= Iraqi block cipher =

Cipher

In cryptography, the Iraqi block cipher was a block cipher published in C source code form by anonymous FTP upload around July 1999, and widely distributed on Usenet. It is a five round unbalanced Feistel cipher operating on a 256 bit block with a 160 bit key.

The source code shows that the algorithm operates on blocks of 32 bytes (or 256 bits). That's four times larger than DES or 3DES (8 bytes) and twice as big as Twofish or AES (16 bytes). It also shows that the key size can vary from 160 to 2048 bits.

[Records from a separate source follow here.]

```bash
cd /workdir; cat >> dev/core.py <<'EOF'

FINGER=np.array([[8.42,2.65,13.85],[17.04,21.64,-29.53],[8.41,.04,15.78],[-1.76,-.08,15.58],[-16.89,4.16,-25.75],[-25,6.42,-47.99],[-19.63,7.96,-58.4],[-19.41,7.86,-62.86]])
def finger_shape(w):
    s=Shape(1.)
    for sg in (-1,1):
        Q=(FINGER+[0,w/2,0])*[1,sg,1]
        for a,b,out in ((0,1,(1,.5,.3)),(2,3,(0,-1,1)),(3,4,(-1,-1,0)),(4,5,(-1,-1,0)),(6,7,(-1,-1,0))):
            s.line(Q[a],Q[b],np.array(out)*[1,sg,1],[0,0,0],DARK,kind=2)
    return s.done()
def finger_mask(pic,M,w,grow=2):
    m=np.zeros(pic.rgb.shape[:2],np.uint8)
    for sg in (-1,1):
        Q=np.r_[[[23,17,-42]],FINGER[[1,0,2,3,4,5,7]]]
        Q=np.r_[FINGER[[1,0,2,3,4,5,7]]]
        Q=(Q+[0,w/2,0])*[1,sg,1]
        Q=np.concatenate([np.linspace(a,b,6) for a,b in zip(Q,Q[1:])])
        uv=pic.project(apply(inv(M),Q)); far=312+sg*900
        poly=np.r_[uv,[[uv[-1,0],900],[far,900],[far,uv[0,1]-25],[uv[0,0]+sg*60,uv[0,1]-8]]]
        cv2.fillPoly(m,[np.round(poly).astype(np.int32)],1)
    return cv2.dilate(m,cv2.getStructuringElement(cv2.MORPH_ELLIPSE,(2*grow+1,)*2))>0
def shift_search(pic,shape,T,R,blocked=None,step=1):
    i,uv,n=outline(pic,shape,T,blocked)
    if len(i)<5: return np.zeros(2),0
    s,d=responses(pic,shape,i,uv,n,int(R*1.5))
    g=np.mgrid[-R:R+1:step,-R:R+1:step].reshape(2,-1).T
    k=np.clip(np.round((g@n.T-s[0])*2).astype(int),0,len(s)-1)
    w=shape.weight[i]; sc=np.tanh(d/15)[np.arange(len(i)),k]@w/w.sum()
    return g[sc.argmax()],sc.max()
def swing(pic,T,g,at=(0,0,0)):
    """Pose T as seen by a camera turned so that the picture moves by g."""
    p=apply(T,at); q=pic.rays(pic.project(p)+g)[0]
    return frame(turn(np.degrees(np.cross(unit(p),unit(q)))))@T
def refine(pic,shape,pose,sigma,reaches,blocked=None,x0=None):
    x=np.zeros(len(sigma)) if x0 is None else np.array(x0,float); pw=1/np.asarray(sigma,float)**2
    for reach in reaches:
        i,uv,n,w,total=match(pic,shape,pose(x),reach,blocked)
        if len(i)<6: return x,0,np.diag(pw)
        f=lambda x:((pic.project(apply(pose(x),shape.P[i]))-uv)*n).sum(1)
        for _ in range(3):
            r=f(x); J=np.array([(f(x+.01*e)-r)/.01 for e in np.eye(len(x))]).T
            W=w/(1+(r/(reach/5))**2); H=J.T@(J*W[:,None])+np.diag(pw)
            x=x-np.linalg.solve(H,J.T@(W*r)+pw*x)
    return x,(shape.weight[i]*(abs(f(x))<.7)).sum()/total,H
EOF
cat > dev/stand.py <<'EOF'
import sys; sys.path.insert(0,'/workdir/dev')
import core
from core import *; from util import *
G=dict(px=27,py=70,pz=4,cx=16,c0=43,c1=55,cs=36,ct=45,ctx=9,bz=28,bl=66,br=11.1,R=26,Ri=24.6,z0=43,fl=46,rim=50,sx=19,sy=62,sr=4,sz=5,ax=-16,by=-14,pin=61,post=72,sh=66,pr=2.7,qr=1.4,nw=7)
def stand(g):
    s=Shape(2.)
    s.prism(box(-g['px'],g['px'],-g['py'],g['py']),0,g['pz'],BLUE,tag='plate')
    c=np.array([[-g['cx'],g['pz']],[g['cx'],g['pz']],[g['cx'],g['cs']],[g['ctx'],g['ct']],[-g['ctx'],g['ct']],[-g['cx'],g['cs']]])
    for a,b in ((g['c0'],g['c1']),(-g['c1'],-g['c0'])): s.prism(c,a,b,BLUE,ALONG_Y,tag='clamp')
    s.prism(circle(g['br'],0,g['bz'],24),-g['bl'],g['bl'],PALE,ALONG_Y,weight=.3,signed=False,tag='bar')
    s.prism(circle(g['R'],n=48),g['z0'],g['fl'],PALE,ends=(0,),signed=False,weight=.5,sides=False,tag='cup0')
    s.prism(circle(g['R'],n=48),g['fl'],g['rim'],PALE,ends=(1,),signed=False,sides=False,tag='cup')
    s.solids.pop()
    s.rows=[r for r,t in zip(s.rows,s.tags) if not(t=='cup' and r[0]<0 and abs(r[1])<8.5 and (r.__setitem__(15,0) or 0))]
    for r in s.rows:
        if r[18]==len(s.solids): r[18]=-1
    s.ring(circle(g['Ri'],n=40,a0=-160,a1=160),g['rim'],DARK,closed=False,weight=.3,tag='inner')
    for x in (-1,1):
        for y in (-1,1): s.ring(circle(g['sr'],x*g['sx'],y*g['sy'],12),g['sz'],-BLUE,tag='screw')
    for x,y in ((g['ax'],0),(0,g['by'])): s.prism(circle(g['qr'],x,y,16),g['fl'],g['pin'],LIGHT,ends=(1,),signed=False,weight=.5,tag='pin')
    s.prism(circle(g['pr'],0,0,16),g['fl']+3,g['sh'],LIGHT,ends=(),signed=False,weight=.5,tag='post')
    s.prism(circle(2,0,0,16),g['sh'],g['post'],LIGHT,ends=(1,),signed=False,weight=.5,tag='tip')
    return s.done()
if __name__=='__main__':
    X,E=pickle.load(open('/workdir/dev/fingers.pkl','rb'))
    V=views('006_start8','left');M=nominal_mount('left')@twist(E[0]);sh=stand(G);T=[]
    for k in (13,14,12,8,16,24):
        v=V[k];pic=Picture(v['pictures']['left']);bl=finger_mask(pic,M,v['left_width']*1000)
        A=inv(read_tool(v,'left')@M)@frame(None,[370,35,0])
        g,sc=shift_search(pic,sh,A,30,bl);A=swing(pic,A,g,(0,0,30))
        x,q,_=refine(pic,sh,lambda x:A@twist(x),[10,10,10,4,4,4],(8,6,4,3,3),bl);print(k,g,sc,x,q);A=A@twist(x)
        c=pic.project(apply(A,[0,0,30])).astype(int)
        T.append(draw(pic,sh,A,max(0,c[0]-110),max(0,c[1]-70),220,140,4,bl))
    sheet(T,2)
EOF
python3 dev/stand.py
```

A detailed analysis of the source code of the algorithm shows that it uses a 256-byte S-Box that is key-dependant (as on Blowfish, it uses a first fixed S table that will generate, with the key, the second S-Box used for encryption/decryption). The algorithm also uses a 16-column x 16-row P-Box, which is also key-dependent and also initialized from a fixed P table. Each round uses one row from P-Box and 16 columns, which means that the algorithm can use up to 16 rounds.

A comment suggests that it is of Iraqi origin. However, like the S-1 block cipher, it is generally regarded as a hoax, although of lesser quality than S-1. Although the comment suggests that it is Iraqi in origin, all comments, variable and function names and printed strings are in English rather than Arabic; the code is fairly inefficient (including some pointless operations), and the cipher's security may be flawed (no proof).

Because it has a constant key schedule the cipher is vulnerable to a slide attack. However, it may take 2^{64} chosen texts to create a single slid pair, which would make the attack unfeasible. It also has many fixed points, although that is not necessarily a problem, except possibly for hashing modes. No public attack is currently available. As with S-1, it was David Wagner who first spotted the security flaws.